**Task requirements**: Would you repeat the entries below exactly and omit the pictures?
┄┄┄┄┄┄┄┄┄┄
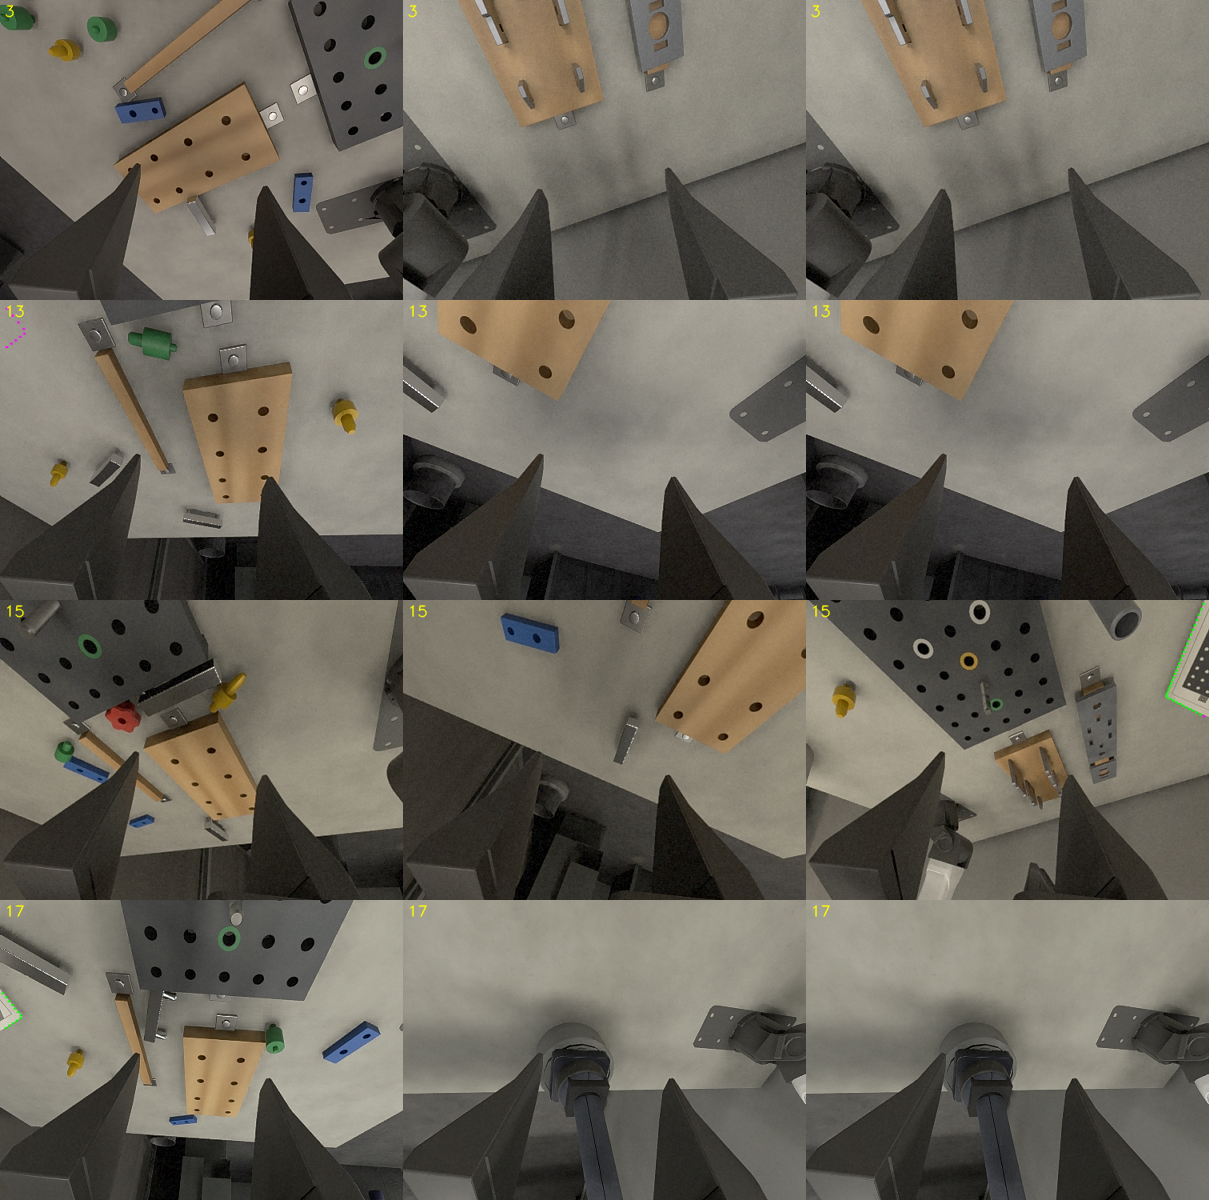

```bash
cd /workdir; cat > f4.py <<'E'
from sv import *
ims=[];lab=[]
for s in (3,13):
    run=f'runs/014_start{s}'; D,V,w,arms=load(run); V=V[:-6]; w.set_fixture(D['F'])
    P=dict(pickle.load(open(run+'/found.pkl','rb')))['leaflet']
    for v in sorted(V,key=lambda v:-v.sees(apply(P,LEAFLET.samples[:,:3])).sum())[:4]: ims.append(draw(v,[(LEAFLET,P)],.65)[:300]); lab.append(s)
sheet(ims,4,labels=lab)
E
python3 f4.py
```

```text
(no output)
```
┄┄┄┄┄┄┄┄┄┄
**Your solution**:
```bash
cd /workdir; cat > f4.py <<'E'
from sv import *
ims=[];lab=[]
for s in (3,13):
    run=f'runs/014_start{s}'; D,V,w,arms=load(run); V=V[:-6]; w.set_fixture(D['F'])
    P=dict(pickle.load(open(run+'/found.pkl','rb')))['leaflet']
    for v in sorted(V,key=lambda v:-v.sees(apply(P,LEAFLET.samples[:,:3])).sum())[:4]: ims.append(draw(v,[(LEAFLET,P)],.65)[:300]); lab.append(s)
sheet(ims,4,labels=lab)
E
python3 f4.py
```

```text
(no output)
```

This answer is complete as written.